Super Mario Sunshine

As Super Mario Sunshine turns 20 on the 19th July, 2022, Kate wants to get a few things off her chest about how the game would have been a massive hit today, probably...


ALRIGHT, LISTEN. Whenever I am in polite company, and I mention enjoying Super Mario Sunshine — yes, despite its insistence on collecting ten thousand blue coins, despite its occasionally frustrating camera controls, and maybe even because of its goofy voice acting — everyone tends to swivel towards me, monocles popping off their faces, spitting wine everywhere like a faulty hose, and then all the corseted women in the room faint in horror and I'm forced to pay their medical expenses for saying something so horrific.

Do you know which game was added to Xbox Game Pass this week, a feat which usually means that a game is popular or beloved enough to warrant Microsoft forking out money for it?

PowerWash Simulator.

I mean, come on! That's just Super Mario Sunshine with less story! Put your monocles back on!

So, here is my thesis: Super Mario Sunshine was simply born in the wrong era. It captured something that humans seem to innately love — making sure that something is very clean — and centred the gameplay around it, which made a lot of people very angry, even though TikTok is currently full of videos about menial-yet-satisfying labour, like pool cleaning and thatched roof installation. I am not kidding about either of those.

We love power washing, just as we love peeling the clear plastic off a new TV, or installing a screen protector on a phone with zero bubbles.
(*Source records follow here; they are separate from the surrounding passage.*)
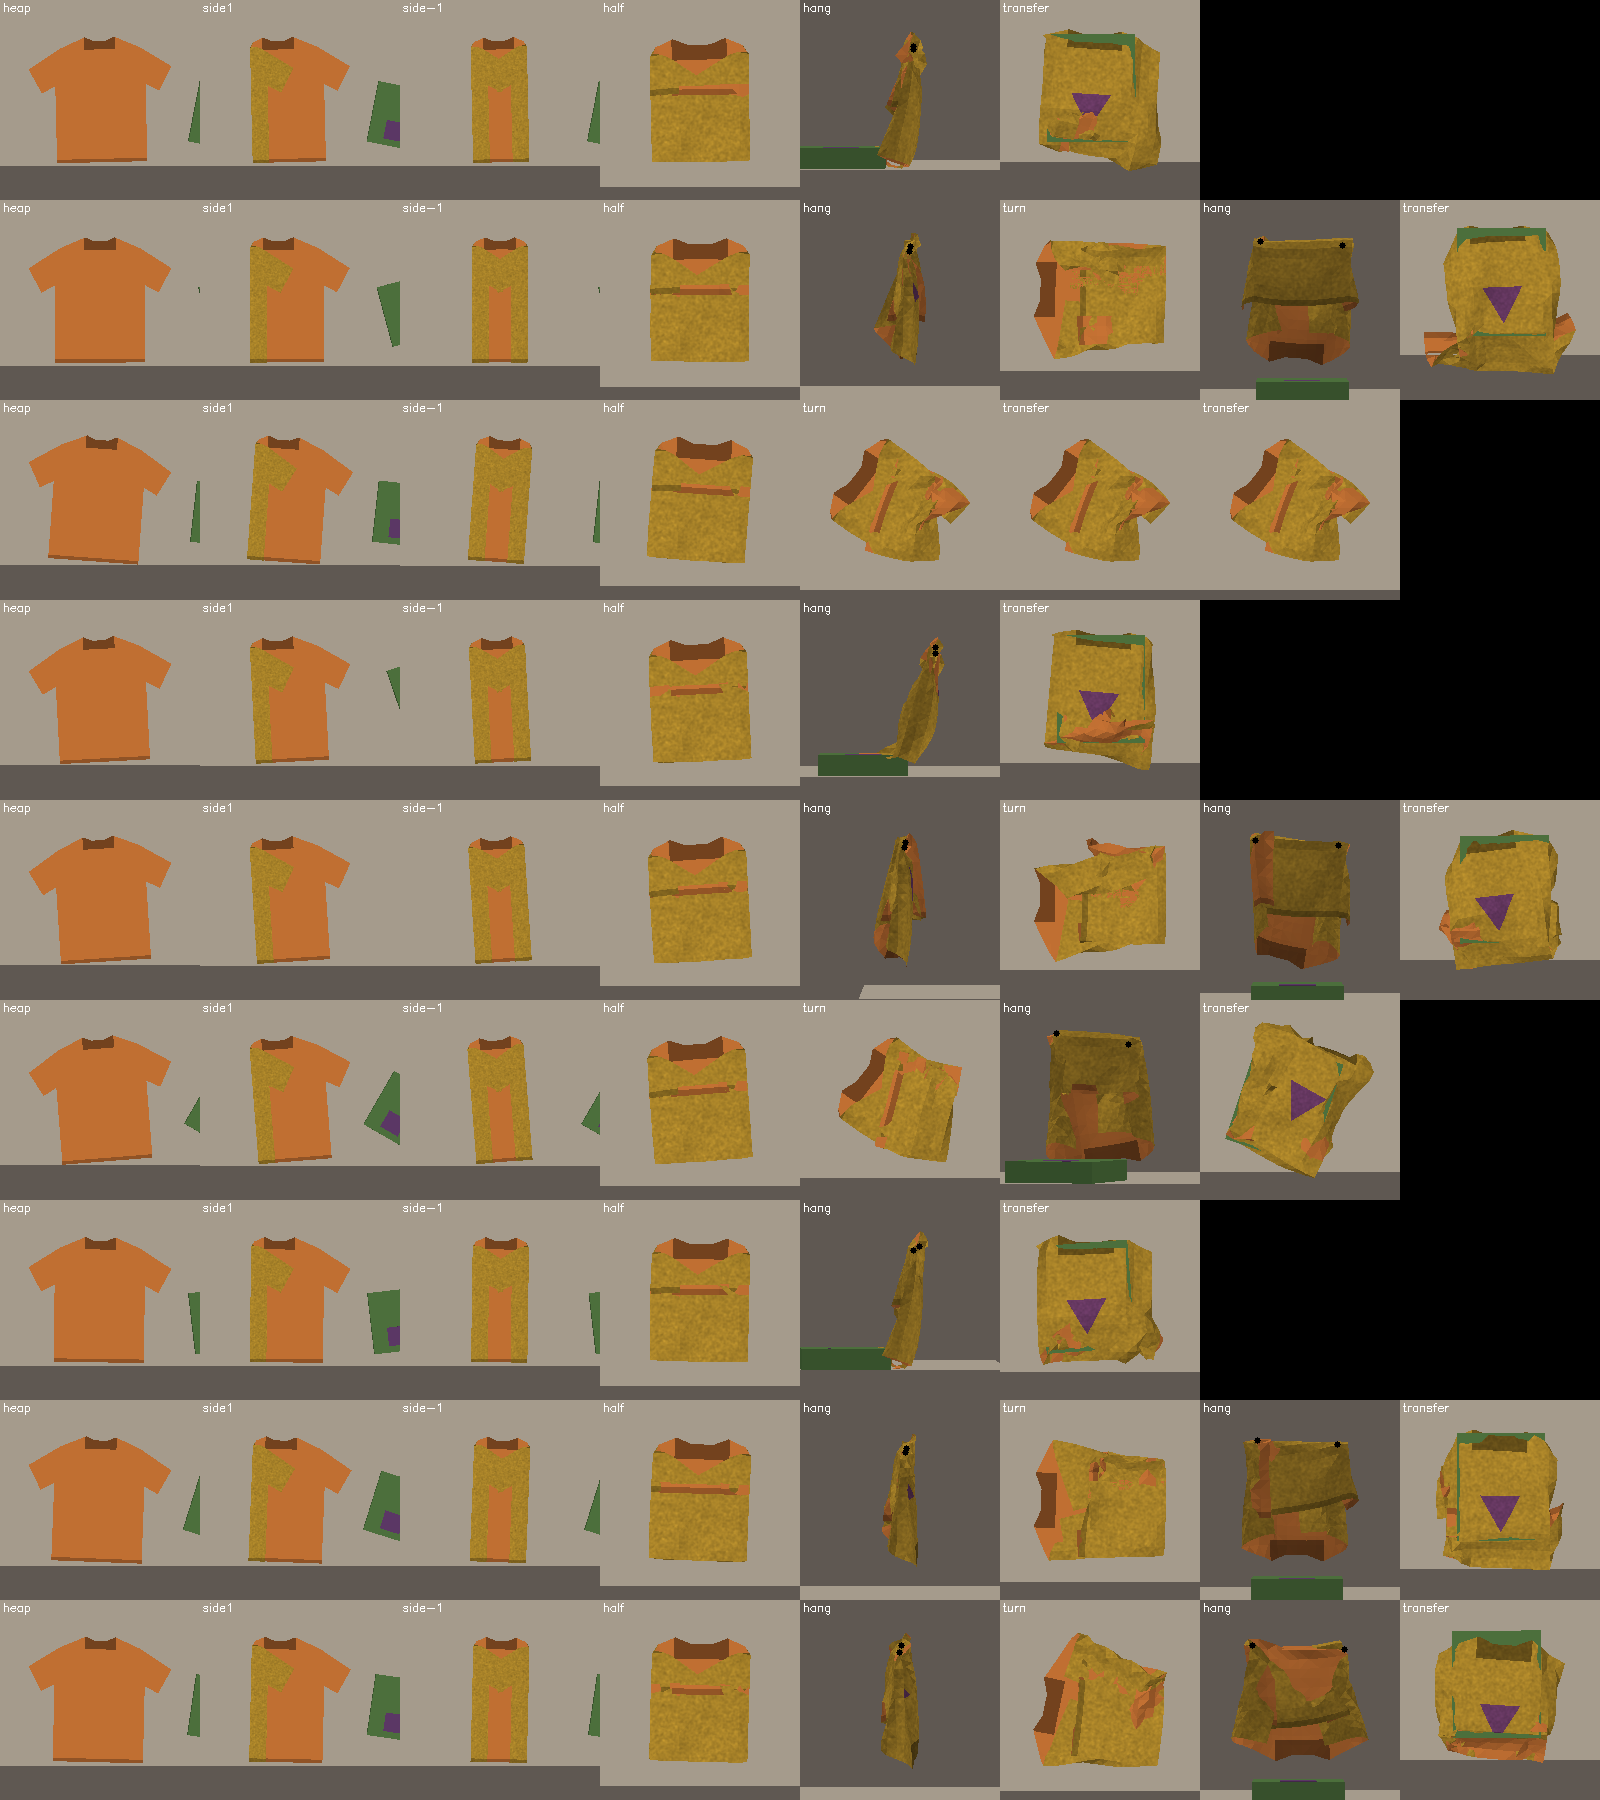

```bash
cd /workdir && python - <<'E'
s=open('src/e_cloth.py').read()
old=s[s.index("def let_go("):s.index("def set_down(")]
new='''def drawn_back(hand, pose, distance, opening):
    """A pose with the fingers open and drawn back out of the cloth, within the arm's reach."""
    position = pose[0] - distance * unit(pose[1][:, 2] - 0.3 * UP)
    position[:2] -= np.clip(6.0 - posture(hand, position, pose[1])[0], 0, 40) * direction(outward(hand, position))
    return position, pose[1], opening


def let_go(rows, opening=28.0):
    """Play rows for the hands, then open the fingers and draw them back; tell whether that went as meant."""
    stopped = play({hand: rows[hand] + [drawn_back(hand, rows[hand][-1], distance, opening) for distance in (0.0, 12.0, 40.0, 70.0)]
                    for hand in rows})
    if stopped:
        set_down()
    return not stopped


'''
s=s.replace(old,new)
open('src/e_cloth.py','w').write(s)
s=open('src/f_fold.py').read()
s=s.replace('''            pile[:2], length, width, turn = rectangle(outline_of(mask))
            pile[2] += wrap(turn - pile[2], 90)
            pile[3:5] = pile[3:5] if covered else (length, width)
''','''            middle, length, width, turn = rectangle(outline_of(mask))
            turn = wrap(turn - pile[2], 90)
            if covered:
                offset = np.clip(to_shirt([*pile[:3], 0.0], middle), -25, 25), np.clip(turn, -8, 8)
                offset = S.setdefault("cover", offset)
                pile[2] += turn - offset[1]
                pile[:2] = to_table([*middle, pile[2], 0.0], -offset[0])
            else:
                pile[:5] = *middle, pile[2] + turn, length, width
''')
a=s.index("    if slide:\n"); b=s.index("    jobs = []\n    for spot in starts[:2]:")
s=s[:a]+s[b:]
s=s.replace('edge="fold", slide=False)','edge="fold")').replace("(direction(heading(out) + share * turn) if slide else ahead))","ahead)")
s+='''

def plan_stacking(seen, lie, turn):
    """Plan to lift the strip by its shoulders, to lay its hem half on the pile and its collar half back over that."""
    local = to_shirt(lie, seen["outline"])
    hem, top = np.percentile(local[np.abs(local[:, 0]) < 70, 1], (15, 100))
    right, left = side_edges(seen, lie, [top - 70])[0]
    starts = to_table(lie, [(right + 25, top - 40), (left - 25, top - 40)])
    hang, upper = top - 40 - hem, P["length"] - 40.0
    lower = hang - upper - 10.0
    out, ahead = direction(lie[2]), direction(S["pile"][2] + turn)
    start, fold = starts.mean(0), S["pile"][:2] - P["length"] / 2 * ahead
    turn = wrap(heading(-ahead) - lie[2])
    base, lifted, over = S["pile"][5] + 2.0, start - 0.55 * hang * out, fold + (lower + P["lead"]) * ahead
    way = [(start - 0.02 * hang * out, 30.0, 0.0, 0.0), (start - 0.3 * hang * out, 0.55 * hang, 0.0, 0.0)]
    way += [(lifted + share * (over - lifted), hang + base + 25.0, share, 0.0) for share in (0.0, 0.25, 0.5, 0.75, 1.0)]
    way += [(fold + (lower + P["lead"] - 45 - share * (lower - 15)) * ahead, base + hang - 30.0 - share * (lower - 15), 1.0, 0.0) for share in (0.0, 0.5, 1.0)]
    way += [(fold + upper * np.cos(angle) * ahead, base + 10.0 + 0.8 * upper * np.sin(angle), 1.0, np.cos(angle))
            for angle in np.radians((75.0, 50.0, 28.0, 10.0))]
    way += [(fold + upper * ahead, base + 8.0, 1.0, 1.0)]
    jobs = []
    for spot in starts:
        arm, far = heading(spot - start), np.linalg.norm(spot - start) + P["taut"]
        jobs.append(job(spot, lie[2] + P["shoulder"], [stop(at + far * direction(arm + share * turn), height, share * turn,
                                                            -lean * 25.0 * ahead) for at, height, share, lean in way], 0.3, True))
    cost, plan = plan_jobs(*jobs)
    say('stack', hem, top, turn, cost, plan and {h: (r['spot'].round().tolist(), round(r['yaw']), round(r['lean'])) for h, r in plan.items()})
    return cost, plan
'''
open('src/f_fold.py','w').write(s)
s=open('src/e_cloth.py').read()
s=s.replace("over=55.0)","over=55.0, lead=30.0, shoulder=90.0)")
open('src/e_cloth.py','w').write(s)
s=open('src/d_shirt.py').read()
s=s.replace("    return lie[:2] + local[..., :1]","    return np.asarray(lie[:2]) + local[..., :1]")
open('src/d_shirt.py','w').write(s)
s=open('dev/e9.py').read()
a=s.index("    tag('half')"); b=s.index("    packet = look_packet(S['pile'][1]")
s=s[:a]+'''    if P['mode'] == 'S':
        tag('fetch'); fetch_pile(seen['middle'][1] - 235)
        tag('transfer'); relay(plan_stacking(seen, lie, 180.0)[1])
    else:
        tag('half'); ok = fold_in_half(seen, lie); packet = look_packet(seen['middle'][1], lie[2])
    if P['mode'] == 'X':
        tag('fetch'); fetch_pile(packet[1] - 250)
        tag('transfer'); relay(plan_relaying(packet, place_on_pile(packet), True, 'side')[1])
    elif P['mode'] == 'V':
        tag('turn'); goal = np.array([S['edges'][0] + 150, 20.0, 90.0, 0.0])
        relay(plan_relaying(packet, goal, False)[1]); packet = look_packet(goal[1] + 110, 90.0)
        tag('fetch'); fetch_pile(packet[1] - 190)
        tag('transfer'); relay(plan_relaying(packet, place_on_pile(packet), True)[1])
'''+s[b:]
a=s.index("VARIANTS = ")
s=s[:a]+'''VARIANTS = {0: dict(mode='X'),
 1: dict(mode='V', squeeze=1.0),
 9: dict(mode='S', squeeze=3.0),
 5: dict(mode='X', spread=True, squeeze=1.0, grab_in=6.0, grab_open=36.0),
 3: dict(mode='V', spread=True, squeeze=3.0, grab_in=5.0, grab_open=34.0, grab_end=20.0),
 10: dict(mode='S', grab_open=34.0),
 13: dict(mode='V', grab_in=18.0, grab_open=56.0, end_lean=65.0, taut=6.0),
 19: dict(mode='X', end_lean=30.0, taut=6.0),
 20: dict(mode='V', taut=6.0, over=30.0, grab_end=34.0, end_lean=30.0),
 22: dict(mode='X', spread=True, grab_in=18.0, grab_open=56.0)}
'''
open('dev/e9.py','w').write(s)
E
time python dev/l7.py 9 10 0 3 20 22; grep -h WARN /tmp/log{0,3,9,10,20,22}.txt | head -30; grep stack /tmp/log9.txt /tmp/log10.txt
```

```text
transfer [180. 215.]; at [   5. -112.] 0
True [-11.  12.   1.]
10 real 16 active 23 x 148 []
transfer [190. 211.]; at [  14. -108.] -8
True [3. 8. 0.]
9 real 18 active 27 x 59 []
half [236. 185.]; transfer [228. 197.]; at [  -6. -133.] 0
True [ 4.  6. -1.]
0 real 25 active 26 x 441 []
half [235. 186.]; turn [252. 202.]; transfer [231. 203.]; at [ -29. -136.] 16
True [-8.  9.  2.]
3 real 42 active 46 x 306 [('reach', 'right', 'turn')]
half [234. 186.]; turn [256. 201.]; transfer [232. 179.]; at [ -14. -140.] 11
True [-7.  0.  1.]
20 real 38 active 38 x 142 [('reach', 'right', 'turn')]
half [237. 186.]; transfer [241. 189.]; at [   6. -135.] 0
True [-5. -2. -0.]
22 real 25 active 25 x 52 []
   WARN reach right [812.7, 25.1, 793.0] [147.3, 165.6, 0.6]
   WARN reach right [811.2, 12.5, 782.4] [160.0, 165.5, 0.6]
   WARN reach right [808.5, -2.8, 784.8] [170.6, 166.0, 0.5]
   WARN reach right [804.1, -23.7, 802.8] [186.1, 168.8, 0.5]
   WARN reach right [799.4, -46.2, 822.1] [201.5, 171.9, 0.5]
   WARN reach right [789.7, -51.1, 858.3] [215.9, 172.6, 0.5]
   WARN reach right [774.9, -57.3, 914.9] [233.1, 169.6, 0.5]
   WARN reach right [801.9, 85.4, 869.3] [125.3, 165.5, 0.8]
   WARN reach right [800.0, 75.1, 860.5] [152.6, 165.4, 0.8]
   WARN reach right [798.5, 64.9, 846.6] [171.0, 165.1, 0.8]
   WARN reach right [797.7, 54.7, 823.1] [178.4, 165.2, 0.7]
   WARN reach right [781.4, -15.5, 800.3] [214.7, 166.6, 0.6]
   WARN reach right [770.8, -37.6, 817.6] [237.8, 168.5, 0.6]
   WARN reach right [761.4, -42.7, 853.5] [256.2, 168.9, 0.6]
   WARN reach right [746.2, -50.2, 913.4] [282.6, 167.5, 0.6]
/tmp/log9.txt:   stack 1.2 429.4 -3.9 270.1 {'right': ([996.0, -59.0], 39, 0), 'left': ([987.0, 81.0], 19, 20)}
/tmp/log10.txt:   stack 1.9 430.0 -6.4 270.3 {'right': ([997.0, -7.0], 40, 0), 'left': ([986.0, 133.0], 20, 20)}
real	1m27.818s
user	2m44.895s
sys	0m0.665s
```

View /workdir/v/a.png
A blank slate is immensely satisfying. So, when Mario is tasked with cleaning up all the goop across Delfino Island, even if he didn't make it himself, that's not all that different from the ultimate power fantasy that Power Wash Simulator provides!

Humans, for various reasons, are drawn towards work simulation games. It's only recently-ish that those games have been boiled down to their raw essence, moving away from the story-led work games like Harvest Moon and Slime Rancher, and more towards "doing a thing for the sake of it" games, like House Flipper and Truck Simulator. It's zen. It's relaxing. It seems weird, and maybe it is. But you know what? I work at a desk all day. I can dream about a life where I not only get to go outside, but I also get to wash things.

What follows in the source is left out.